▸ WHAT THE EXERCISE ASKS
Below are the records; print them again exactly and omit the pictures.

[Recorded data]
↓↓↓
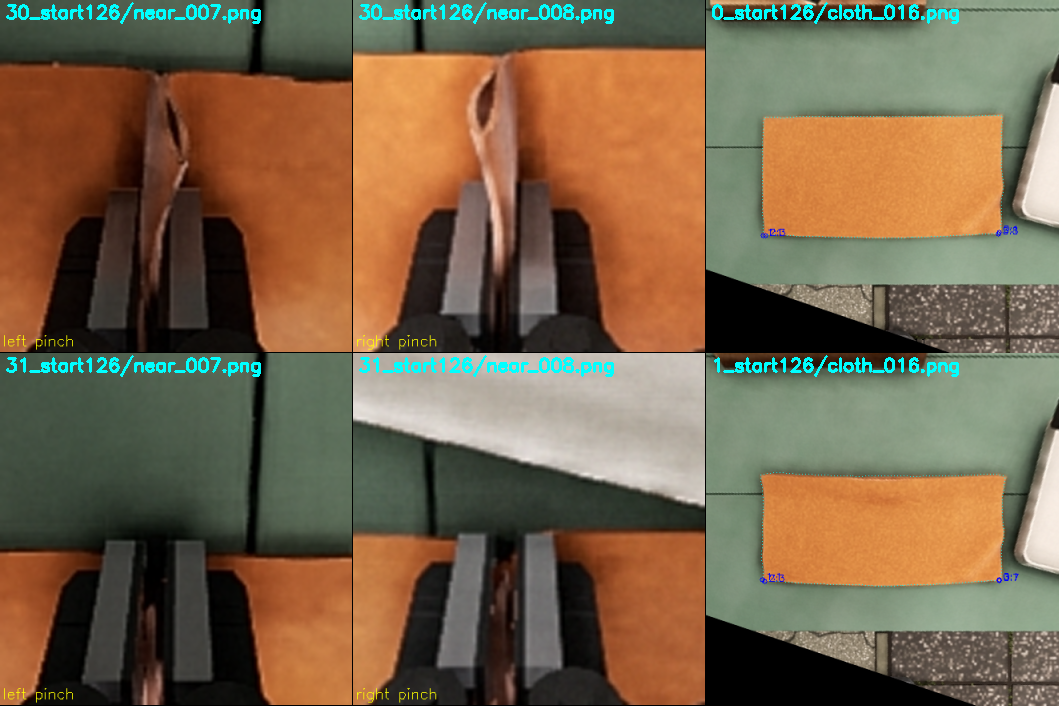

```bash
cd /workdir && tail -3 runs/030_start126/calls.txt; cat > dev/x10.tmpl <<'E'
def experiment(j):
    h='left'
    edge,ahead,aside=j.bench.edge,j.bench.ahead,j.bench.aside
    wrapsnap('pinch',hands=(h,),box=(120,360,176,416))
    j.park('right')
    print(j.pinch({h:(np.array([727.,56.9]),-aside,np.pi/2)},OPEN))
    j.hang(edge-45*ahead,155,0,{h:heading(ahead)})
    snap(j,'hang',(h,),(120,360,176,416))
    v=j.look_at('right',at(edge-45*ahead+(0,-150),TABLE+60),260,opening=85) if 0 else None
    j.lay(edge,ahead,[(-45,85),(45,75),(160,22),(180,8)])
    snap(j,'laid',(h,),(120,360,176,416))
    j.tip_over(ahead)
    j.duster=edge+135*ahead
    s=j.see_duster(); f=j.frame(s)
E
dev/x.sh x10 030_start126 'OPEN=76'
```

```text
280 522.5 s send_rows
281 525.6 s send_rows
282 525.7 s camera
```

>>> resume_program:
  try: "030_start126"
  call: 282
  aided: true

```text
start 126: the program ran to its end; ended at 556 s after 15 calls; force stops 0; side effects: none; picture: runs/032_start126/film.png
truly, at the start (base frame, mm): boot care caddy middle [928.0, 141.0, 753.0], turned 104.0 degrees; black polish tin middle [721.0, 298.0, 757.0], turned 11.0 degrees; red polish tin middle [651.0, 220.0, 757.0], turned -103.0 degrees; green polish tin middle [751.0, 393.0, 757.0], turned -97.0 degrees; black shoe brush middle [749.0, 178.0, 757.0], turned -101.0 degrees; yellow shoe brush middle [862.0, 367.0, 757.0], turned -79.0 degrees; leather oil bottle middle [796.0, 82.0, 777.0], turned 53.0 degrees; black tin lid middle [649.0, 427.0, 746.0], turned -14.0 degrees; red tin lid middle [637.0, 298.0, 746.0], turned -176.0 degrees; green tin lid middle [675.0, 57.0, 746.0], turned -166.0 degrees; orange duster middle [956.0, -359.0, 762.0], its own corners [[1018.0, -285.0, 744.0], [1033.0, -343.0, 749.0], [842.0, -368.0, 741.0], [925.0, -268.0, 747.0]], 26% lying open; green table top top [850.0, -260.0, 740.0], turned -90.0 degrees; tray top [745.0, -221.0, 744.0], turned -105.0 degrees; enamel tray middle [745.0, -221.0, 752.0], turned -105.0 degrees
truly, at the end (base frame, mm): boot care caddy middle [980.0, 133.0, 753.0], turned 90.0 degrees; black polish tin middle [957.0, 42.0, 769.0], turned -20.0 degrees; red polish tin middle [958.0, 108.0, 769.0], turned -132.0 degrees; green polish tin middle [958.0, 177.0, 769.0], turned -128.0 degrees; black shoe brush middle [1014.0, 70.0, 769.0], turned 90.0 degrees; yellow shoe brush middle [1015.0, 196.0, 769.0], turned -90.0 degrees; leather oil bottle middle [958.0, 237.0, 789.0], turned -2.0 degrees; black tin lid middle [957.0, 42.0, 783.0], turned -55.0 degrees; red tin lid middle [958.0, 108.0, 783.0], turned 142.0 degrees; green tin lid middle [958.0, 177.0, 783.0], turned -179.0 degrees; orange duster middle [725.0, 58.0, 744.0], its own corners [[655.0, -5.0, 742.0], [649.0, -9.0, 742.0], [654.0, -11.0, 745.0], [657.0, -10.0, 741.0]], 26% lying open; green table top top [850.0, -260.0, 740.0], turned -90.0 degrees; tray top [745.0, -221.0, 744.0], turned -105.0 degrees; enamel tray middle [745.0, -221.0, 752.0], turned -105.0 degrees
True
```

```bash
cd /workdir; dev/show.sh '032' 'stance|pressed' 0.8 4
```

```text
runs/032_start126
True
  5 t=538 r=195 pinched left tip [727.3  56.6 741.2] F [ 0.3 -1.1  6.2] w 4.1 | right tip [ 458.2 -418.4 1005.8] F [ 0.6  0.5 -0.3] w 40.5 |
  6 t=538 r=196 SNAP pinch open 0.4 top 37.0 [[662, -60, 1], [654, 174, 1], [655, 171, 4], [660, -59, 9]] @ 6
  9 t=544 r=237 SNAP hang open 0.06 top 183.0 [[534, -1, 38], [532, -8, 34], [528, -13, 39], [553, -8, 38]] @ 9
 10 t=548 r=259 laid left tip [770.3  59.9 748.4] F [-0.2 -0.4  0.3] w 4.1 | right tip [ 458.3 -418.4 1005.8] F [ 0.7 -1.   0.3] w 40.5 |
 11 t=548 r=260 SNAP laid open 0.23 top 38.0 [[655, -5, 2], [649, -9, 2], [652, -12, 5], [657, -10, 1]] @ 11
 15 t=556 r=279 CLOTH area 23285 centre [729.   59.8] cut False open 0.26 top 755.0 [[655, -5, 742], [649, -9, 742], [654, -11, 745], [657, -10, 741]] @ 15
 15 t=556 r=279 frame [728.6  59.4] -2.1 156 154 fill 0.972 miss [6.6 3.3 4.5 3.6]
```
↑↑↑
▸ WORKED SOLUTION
```bash
cd /workdir && tail -3 runs/030_start126/calls.txt; cat > dev/x10.tmpl <<'E'
def experiment(j):
    h='left'
    edge,ahead,aside=j.bench.edge,j.bench.ahead,j.bench.aside
    wrapsnap('pinch',hands=(h,),box=(120,360,176,416))
    j.park('right')
    print(j.pinch({h:(np.array([727.,56.9]),-aside,np.pi/2)},OPEN))
    j.hang(edge-45*ahead,155,0,{h:heading(ahead)})
    snap(j,'hang',(h,),(120,360,176,416))
    v=j.look_at('right',at(edge-45*ahead+(0,-150),TABLE+60),260,opening=85) if 0 else None
    j.lay(edge,ahead,[(-45,85),(45,75),(160,22),(180,8)])
    snap(j,'laid',(h,),(120,360,176,416))
    j.tip_over(ahead)
    j.duster=edge+135*ahead
    s=j.see_duster(); f=j.frame(s)
E
dev/x.sh x10 030_start126 'OPEN=76'
```

```text
280 522.5 s send_rows
281 525.6 s send_rows
282 525.7 s camera
```

>>> resume_program:
  try: "030_start126"
  call: 282
  aided: true

```text
start 126: the program ran to its end; ended at 556 s after 15 calls; force stops 0; side effects: none; picture: runs/032_start126/film.png
truly, at the start (base frame, mm): boot care caddy middle [928.0, 141.0, 753.0], turned 104.0 degrees; black polish tin middle [721.0, 298.0, 757.0], turned 11.0 degrees; red polish tin middle [651.0, 220.0, 757.0], turned -103.0 degrees; green polish tin middle [751.0, 393.0, 757.0], turned -97.0 degrees; black shoe brush middle [749.0, 178.0, 757.0], turned -101.0 degrees; yellow shoe brush middle [862.0, 367.0, 757.0], turned -79.0 degrees; leather oil bottle middle [796.0, 82.0, 777.0], turned 53.0 degrees; black tin lid middle [649.0, 427.0, 746.0], turned -14.0 degrees; red tin lid middle [637.0, 298.0, 746.0], turned -176.0 degrees; green tin lid middle [675.0, 57.0, 746.0], turned -166.0 degrees; orange duster middle [956.0, -359.0, 762.0], its own corners [[1018.0, -285.0, 744.0], [1033.0, -343.0, 749.0], [842.0, -368.0, 741.0], [925.0, -268.0, 747.0]], 26% lying open; green table top top [850.0, -260.0, 740.0], turned -90.0 degrees; tray top [745.0, -221.0, 744.0], turned -105.0 degrees; enamel tray middle [745.0, -221.0, 752.0], turned -105.0 degrees
truly, at the end (base frame, mm): boot care caddy middle [980.0, 133.0, 753.0], turned 90.0 degrees; black polish tin middle [957.0, 42.0, 769.0], turned -20.0 degrees; red polish tin middle [958.0, 108.0, 769.0], turned -132.0 degrees; green polish tin middle [958.0, 177.0, 769.0], turned -128.0 degrees; black shoe brush middle [1014.0, 70.0, 769.0], turned 90.0 degrees; yellow shoe brush middle [1015.0, 196.0, 769.0], turned -90.0 degrees; leather oil bottle middle [958.0, 237.0, 789.0], turned -2.0 degrees; black tin lid middle [957.0, 42.0, 783.0], turned -55.0 degrees; red tin lid middle [958.0, 108.0, 783.0], turned 142.0 degrees; green tin lid middle [958.0, 177.0, 783.0], turned -179.0 degrees; orange duster middle [725.0, 58.0, 744.0], its own corners [[655.0, -5.0, 742.0], [649.0, -9.0, 742.0], [654.0, -11.0, 745.0], [657.0, -10.0, 741.0]], 26% lying open; green table top top [850.0, -260.0, 740.0], turned -90.0 degrees; tray top [745.0, -221.0, 744.0], turned -105.0 degrees; enamel tray middle [745.0, -221.0, 752.0], turned -105.0 degrees
True
```

```bash
cd /workdir; dev/show.sh '032' 'stance|pressed' 0.8 4
```

```text
runs/032_start126
True
  5 t=538 r=195 pinched left tip [727.3  56.6 741.2] F [ 0.3 -1.1  6.2] w 4.1 | right tip [ 458.2 -418.4 1005.8] F [ 0.6  0.5 -0.3] w 40.5 |
  6 t=538 r=196 SNAP pinch open 0.4 top 37.0 [[662, -60, 1], [654, 174, 1], [655, 171, 4], [660, -59, 9]] @ 6
  9 t=544 r=237 SNAP hang open 0.06 top 183.0 [[534, -1, 38], [532, -8, 34], [528, -13, 39], [553, -8, 38]] @ 9
 10 t=548 r=259 laid left tip [770.3  59.9 748.4] F [-0.2 -0.4  0.3] w 4.1 | right tip [ 458.3 -418.4 1005.8] F [ 0.7 -1.   0.3] w 40.5 |
 11 t=548 r=260 SNAP laid open 0.23 top 38.0 [[655, -5, 2], [649, -9, 2], [652, -12, 5], [657, -10, 1]] @ 11
 15 t=556 r=279 CLOTH area 23285 centre [729.   59.8] cut False open 0.26 top 755.0 [[655, -5, 742], [649, -9, 742], [654, -11, 745], [657, -10, 741]] @ 15
 15 t=556 r=279 frame [728.6  59.4] -2.1 156 154 fill 0.972 miss [6.6 3.3 4.5 3.6]
```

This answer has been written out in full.